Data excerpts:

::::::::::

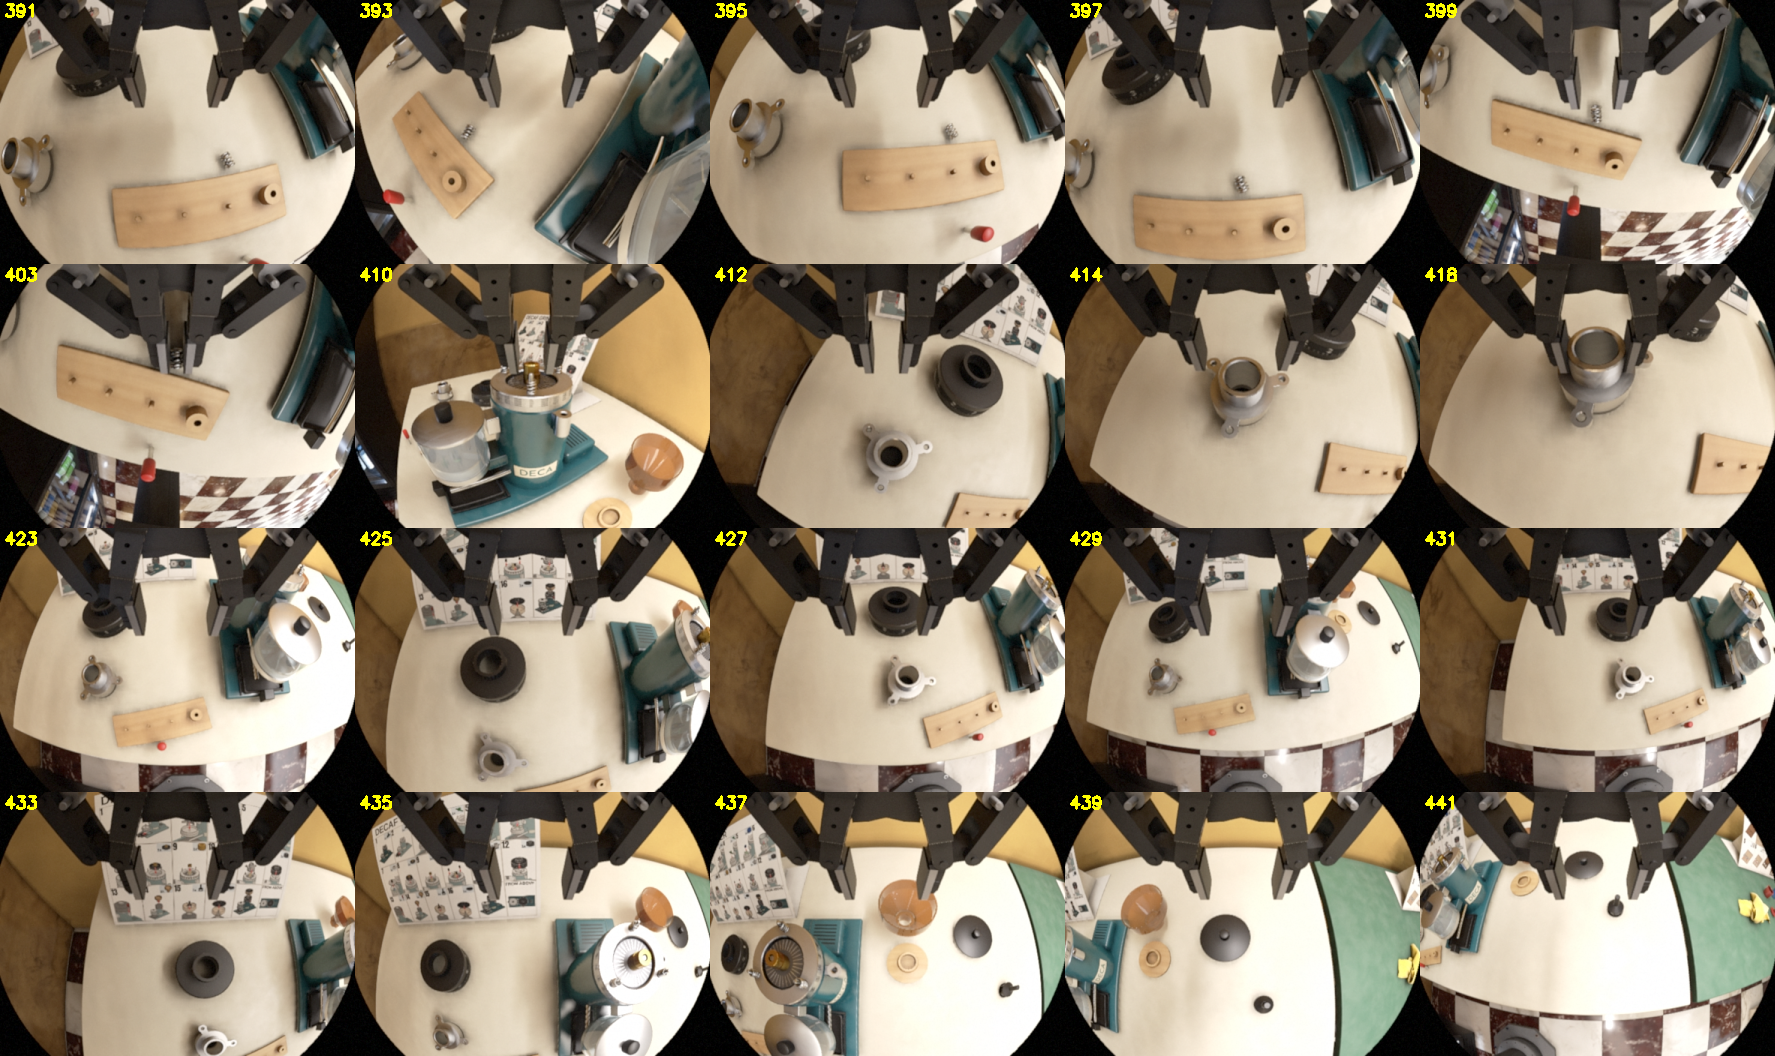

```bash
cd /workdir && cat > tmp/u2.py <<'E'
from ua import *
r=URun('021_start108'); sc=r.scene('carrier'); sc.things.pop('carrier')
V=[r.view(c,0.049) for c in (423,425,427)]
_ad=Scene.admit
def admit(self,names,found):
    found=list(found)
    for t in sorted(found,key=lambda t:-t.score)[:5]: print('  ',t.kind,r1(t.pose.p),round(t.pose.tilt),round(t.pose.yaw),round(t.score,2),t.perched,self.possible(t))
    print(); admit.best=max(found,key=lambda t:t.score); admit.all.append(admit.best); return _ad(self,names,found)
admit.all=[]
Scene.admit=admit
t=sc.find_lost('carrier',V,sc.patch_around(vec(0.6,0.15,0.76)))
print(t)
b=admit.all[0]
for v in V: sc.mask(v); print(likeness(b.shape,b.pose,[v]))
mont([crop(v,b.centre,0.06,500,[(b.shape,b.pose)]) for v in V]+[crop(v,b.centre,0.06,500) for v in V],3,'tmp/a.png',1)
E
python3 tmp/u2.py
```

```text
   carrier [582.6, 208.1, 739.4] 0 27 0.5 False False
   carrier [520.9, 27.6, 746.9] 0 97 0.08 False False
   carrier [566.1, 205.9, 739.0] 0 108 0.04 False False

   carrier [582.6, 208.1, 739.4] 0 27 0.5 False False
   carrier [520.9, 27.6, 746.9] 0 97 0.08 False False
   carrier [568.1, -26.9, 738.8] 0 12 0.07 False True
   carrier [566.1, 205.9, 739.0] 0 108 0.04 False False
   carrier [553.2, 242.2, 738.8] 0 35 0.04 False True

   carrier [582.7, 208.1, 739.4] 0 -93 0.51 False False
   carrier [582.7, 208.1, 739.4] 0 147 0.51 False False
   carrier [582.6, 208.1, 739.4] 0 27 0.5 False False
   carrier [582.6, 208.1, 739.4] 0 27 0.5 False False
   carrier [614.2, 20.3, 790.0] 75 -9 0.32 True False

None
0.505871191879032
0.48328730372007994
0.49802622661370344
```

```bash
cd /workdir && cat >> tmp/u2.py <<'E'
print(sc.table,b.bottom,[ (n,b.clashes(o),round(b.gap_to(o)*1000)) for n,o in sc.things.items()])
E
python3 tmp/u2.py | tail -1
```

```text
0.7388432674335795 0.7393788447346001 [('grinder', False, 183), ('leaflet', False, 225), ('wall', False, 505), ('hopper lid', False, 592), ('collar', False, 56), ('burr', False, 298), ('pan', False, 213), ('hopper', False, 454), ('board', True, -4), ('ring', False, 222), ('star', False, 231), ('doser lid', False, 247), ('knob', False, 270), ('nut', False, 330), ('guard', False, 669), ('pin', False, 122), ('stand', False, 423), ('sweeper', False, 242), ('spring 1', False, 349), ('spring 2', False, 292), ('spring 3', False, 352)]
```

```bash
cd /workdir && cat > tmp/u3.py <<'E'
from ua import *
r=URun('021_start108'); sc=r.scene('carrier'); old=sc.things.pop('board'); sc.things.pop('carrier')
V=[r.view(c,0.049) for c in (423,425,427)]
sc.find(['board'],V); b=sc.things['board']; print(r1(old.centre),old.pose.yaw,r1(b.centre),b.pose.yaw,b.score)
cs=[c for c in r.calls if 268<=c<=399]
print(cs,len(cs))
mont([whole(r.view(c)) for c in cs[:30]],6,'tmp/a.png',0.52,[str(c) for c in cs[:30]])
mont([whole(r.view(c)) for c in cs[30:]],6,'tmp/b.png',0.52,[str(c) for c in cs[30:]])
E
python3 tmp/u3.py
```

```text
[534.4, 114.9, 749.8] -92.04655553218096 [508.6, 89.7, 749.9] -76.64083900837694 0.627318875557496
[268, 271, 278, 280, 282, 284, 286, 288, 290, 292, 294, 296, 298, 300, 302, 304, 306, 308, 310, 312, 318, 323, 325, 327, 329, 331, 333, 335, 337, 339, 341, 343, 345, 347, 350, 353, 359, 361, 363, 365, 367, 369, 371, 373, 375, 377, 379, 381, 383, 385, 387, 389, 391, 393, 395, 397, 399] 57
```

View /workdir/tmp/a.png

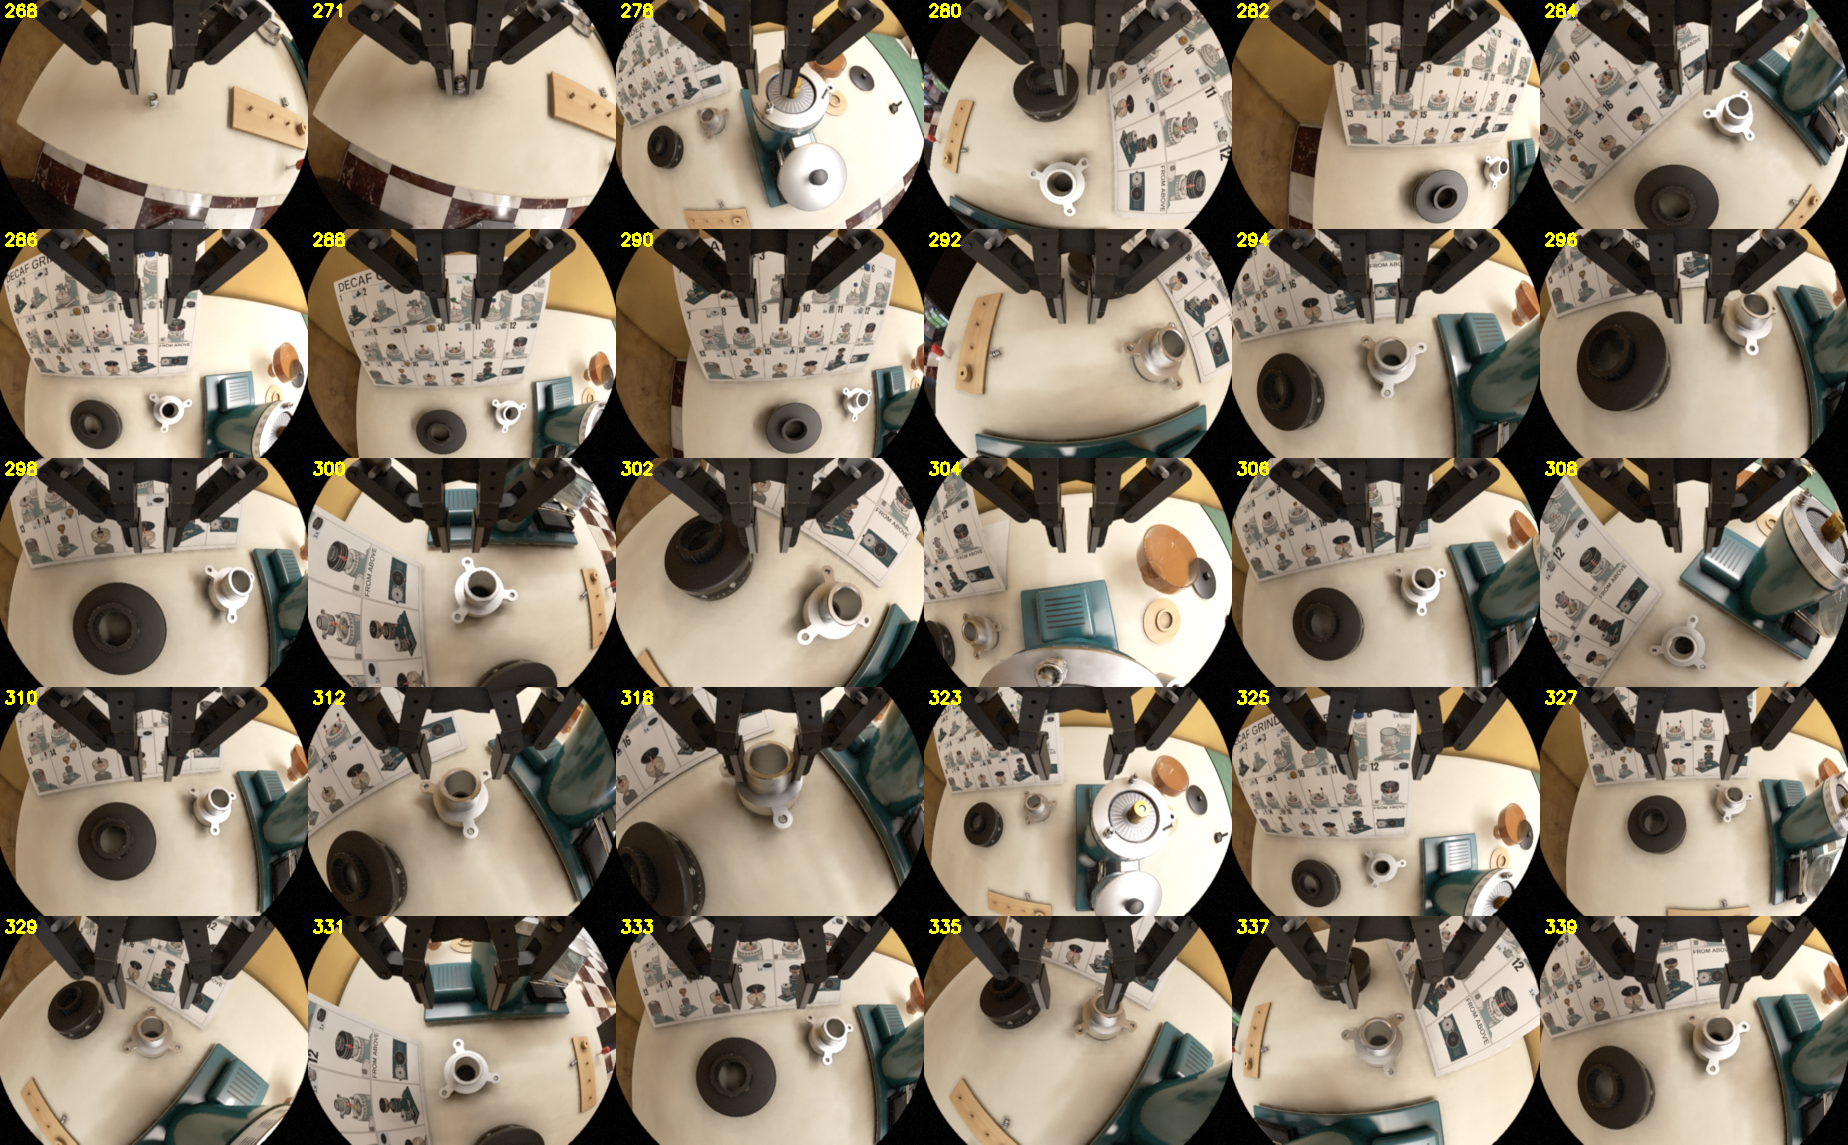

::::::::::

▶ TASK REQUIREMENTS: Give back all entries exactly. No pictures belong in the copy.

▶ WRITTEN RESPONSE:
```bash
cd /workdir && cat > tmp/u2.py <<'E'
from ua import *
r=URun('021_start108'); sc=r.scene('carrier'); sc.things.pop('carrier')
V=[r.view(c,0.049) for c in (423,425,427)]
_ad=Scene.admit
def admit(self,names,found):
    found=list(found)
    for t in sorted(found,key=lambda t:-t.score)[:5]: print('  ',t.kind,r1(t.pose.p),round(t.pose.tilt),round(t.pose.yaw),round(t.score,2),t.perched,self.possible(t))
    print(); admit.best=max(found,key=lambda t:t.score); admit.all.append(admit.best); return _ad(self,names,found)
admit.all=[]
Scene.admit=admit
t=sc.find_lost('carrier',V,sc.patch_around(vec(0.6,0.15,0.76)))
print(t)
b=admit.all[0]
for v in V: sc.mask(v); print(likeness(b.shape,b.pose,[v]))
mont([crop(v,b.centre,0.06,500,[(b.shape,b.pose)]) for v in V]+[crop(v,b.centre,0.06,500) for v in V],3,'tmp/a.png',1)
E
python3 tmp/u2.py
```

```text
   carrier [582.6, 208.1, 739.4] 0 27 0.5 False False
   carrier [520.9, 27.6, 746.9] 0 97 0.08 False False
   carrier [566.1, 205.9, 739.0] 0 108 0.04 False False

   carrier [582.6, 208.1, 739.4] 0 27 0.5 False False
   carrier [520.9, 27.6, 746.9] 0 97 0.08 False False
   carrier [568.1, -26.9, 738.8] 0 12 0.07 False True
   carrier [566.1, 205.9, 739.0] 0 108 0.04 False False
   carrier [553.2, 242.2, 738.8] 0 35 0.04 False True

   carrier [582.7, 208.1, 739.4] 0 -93 0.51 False False
   carrier [582.7, 208.1, 739.4] 0 147 0.51 False False
   carrier [582.6, 208.1, 739.4] 0 27 0.5 False False
   carrier [582.6, 208.1, 739.4] 0 27 0.5 False False
   carrier [614.2, 20.3, 790.0] 75 -9 0.32 True False

None
0.505871191879032
0.48328730372007994
0.49802622661370344
```

```bash
cd /workdir && cat >> tmp/u2.py <<'E'
print(sc.table,b.bottom,[ (n,b.clashes(o),round(b.gap_to(o)*1000)) for n,o in sc.things.items()])
E
python3 tmp/u2.py | tail -1
```

```text
0.7388432674335795 0.7393788447346001 [('grinder', False, 183), ('leaflet', False, 225), ('wall', False, 505), ('hopper lid', False, 592), ('collar', False, 56), ('burr', False, 298), ('pan', False, 213), ('hopper', False, 454), ('board', True, -4), ('ring', False, 222), ('star', False, 231), ('doser lid', False, 247), ('knob', False, 270), ('nut', False, 330), ('guard', False, 669), ('pin', False, 122), ('stand', False, 423), ('sweeper', False, 242), ('spring 1', False, 349), ('spring 2', False, 292), ('spring 3', False, 352)]
```

```bash
cd /workdir && cat > tmp/u3.py <<'E'
from ua import *
r=URun('021_start108'); sc=r.scene('carrier'); old=sc.things.pop('board'); sc.things.pop('carrier')
V=[r.view(c,0.049) for c in (423,425,427)]
sc.find(['board'],V); b=sc.things['board']; print(r1(old.centre),old.pose.yaw,r1(b.centre),b.pose.yaw,b.score)
cs=[c for c in r.calls if 268<=c<=399]
print(cs,len(cs))
mont([whole(r.view(c)) for c in cs[:30]],6,'tmp/a.png',0.52,[str(c) for c in cs[:30]])
mont([whole(r.view(c)) for c in cs[30:]],6,'tmp/b.png',0.52,[str(c) for c in cs[30:]])
E
python3 tmp/u3.py
```

```text
[534.4, 114.9, 749.8] -92.04655553218096 [508.6, 89.7, 749.9] -76.64083900837694 0.627318875557496
[268, 271, 278, 280, 282, 284, 286, 288, 290, 292, 294, 296, 298, 300, 302, 304, 306, 308, 310, 312, 318, 323, 325, 327, 329, 331, 333, 335, 337, 339, 341, 343, 345, 347, 350, 353, 359, 361, 363, 365, 367, 369, 371, 373, 375, 377, 379, 381, 383, 385, 387, 389, 391, 393, 395, 397, 399] 57
```

View /workdir/tmp/a.png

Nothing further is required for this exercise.